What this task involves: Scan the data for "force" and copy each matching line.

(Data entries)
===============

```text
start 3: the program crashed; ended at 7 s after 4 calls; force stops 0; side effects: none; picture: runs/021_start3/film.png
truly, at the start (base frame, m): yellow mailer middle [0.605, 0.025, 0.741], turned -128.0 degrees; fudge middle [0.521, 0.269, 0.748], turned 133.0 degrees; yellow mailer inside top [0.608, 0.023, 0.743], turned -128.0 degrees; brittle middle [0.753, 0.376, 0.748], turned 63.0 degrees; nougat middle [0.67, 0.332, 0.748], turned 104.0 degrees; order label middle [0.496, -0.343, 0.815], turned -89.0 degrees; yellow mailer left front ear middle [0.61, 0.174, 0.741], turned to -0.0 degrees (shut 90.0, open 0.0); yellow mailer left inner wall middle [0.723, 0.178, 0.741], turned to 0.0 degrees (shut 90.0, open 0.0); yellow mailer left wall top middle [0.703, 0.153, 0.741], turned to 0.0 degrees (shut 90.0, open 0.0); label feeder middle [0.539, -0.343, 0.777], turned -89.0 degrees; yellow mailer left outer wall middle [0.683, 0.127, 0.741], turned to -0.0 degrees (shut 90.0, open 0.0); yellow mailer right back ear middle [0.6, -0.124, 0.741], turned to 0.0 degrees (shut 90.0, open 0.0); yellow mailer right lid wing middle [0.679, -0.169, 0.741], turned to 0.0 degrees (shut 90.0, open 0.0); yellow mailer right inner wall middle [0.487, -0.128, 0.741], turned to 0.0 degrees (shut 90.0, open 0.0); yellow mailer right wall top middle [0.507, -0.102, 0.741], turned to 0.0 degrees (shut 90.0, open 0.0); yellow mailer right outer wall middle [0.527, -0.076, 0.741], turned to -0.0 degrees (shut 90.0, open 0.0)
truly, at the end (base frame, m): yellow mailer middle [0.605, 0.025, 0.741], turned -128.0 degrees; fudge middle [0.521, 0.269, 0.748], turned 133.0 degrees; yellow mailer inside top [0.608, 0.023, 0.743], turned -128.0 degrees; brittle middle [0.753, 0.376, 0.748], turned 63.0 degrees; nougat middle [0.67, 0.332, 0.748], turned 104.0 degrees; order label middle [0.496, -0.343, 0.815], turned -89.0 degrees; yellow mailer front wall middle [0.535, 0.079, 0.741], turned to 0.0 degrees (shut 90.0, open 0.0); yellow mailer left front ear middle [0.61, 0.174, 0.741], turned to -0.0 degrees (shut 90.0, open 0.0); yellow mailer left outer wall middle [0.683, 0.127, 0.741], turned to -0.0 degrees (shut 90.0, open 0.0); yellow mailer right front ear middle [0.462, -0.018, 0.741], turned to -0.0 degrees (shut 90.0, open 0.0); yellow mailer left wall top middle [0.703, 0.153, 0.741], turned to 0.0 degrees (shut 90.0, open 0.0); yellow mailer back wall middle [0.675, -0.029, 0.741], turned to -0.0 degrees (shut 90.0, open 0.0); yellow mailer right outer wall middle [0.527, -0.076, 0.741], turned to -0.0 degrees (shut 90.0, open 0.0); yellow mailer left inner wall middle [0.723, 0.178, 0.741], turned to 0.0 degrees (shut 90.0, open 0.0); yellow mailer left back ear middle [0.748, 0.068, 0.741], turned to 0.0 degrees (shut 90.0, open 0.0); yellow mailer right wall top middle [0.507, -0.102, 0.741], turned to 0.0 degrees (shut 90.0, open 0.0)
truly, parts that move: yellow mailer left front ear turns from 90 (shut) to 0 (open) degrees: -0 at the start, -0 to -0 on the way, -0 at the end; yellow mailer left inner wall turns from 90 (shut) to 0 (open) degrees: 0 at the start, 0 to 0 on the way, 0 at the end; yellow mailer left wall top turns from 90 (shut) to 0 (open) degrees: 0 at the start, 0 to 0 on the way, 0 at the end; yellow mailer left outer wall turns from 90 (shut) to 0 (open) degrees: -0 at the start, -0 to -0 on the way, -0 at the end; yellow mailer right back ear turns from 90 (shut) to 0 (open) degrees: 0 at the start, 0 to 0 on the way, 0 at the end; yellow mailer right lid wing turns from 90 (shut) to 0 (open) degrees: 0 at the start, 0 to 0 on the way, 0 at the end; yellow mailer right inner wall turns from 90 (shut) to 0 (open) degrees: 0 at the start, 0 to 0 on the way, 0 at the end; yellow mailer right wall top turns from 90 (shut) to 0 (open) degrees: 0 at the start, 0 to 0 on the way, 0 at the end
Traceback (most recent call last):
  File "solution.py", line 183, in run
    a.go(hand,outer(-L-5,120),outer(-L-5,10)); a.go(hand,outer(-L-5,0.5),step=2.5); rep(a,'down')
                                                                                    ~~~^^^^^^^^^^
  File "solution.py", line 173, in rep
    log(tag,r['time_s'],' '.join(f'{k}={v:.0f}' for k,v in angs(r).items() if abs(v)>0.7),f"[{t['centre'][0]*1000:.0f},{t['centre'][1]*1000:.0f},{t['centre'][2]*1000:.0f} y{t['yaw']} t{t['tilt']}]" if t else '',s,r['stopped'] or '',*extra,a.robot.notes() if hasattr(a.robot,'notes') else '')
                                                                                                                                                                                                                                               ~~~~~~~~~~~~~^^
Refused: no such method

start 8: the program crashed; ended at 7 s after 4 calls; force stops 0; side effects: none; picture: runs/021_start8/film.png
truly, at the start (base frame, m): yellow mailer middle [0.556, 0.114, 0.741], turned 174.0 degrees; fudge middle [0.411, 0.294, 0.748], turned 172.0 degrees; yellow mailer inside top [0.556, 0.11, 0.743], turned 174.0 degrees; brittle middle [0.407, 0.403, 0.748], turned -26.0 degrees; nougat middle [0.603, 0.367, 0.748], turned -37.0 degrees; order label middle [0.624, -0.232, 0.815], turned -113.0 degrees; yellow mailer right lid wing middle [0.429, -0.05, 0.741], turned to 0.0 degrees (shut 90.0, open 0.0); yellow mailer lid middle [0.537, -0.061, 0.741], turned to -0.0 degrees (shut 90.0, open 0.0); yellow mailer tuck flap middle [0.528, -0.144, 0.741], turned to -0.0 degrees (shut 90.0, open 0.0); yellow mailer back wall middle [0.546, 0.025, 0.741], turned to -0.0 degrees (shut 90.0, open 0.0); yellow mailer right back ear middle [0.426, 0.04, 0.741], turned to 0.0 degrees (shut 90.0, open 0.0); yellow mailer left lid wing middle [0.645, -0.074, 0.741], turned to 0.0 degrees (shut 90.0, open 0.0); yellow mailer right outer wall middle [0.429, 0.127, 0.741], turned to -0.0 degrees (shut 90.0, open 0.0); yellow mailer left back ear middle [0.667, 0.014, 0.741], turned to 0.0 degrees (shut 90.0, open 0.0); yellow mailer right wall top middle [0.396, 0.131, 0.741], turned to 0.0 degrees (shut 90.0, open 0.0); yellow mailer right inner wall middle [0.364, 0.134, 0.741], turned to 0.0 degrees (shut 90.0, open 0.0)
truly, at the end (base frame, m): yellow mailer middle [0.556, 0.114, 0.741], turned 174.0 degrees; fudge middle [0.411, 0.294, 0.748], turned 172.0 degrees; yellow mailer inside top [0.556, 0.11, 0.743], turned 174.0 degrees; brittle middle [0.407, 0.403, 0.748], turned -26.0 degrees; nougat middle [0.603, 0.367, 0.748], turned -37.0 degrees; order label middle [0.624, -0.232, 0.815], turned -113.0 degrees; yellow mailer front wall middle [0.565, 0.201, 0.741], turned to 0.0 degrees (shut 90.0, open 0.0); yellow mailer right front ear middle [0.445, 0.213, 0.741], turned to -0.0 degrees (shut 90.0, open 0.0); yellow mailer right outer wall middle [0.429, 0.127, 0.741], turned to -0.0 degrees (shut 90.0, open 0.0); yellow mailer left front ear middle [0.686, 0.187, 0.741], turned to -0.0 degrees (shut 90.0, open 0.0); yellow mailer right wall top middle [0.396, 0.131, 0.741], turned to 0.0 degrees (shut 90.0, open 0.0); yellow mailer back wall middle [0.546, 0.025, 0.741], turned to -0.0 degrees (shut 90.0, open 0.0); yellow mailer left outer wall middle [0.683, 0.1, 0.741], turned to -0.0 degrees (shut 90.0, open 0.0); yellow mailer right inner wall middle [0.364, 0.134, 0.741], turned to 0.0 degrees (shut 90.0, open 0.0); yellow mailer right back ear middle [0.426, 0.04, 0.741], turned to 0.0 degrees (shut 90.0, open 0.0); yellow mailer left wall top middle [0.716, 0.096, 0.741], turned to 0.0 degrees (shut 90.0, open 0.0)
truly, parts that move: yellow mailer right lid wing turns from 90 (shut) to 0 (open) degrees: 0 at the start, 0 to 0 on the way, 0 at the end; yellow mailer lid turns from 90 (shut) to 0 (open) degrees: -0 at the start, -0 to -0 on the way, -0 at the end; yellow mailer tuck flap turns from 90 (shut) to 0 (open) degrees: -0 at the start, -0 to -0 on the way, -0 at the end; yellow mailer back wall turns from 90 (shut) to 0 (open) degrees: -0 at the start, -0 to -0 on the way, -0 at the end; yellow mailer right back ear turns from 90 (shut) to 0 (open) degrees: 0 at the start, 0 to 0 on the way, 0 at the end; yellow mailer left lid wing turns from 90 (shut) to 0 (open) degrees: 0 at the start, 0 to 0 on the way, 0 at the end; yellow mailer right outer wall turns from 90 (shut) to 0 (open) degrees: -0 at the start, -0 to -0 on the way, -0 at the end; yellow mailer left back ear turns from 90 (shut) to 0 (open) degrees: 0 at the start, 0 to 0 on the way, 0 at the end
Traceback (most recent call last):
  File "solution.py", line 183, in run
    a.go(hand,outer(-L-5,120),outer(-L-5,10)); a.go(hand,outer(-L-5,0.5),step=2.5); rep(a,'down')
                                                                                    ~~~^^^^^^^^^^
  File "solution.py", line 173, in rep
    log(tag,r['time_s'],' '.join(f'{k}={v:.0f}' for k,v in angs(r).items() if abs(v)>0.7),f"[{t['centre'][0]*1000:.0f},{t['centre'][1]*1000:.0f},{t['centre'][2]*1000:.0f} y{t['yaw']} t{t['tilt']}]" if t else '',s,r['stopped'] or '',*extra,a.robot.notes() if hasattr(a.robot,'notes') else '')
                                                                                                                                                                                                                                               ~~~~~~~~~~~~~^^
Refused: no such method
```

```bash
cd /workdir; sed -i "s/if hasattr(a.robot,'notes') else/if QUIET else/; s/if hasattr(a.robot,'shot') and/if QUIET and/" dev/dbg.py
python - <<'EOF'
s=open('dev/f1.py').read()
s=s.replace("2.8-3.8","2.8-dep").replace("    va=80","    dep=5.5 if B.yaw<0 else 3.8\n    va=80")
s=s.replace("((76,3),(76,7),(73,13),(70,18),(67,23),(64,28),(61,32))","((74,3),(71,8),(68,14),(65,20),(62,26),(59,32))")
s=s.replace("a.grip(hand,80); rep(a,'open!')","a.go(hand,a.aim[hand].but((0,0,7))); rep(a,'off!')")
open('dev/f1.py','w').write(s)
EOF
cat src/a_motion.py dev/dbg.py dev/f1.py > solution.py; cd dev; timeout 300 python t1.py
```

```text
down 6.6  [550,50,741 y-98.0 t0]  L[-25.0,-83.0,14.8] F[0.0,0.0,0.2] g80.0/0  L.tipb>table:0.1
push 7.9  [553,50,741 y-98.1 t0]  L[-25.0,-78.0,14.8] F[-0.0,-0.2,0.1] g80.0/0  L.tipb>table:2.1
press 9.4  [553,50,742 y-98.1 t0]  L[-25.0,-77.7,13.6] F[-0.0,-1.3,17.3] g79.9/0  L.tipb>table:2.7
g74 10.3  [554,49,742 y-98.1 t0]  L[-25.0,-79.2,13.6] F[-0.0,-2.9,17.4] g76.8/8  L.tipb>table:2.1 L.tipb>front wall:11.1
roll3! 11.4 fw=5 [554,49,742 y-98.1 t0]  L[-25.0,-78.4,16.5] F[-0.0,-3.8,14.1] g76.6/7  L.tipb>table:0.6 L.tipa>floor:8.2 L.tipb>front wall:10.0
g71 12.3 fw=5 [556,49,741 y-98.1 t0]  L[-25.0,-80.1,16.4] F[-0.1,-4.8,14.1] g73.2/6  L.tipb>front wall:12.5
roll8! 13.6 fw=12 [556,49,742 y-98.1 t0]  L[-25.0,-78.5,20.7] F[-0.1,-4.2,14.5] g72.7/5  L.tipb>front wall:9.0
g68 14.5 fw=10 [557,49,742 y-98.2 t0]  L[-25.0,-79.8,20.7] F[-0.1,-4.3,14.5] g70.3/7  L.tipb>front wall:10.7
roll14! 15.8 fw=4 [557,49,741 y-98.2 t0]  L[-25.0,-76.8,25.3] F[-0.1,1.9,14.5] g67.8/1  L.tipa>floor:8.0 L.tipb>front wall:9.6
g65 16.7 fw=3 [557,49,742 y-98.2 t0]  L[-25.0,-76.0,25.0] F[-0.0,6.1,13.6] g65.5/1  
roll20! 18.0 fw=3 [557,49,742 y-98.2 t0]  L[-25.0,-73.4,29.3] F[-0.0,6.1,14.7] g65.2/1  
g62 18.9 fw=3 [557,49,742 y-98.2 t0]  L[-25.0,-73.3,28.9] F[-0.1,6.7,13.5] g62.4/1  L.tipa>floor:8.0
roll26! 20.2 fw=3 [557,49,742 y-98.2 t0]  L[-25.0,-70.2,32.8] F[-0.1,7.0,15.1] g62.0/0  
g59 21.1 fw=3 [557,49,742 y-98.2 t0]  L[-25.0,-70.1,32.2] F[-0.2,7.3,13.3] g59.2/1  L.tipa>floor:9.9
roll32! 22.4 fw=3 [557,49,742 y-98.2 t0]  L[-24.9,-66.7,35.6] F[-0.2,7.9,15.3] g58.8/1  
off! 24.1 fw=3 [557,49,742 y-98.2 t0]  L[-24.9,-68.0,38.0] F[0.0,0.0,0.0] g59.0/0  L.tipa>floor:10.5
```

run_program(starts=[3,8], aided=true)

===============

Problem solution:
start 3: the program crashed; ended at 7 s after 4 calls; force stops 0; side effects: none; picture: runs/021_start3/film.png
start 8: the program crashed; ended at 7 s after 4 calls; force stops 0; side effects: none; picture: runs/021_start8/film.png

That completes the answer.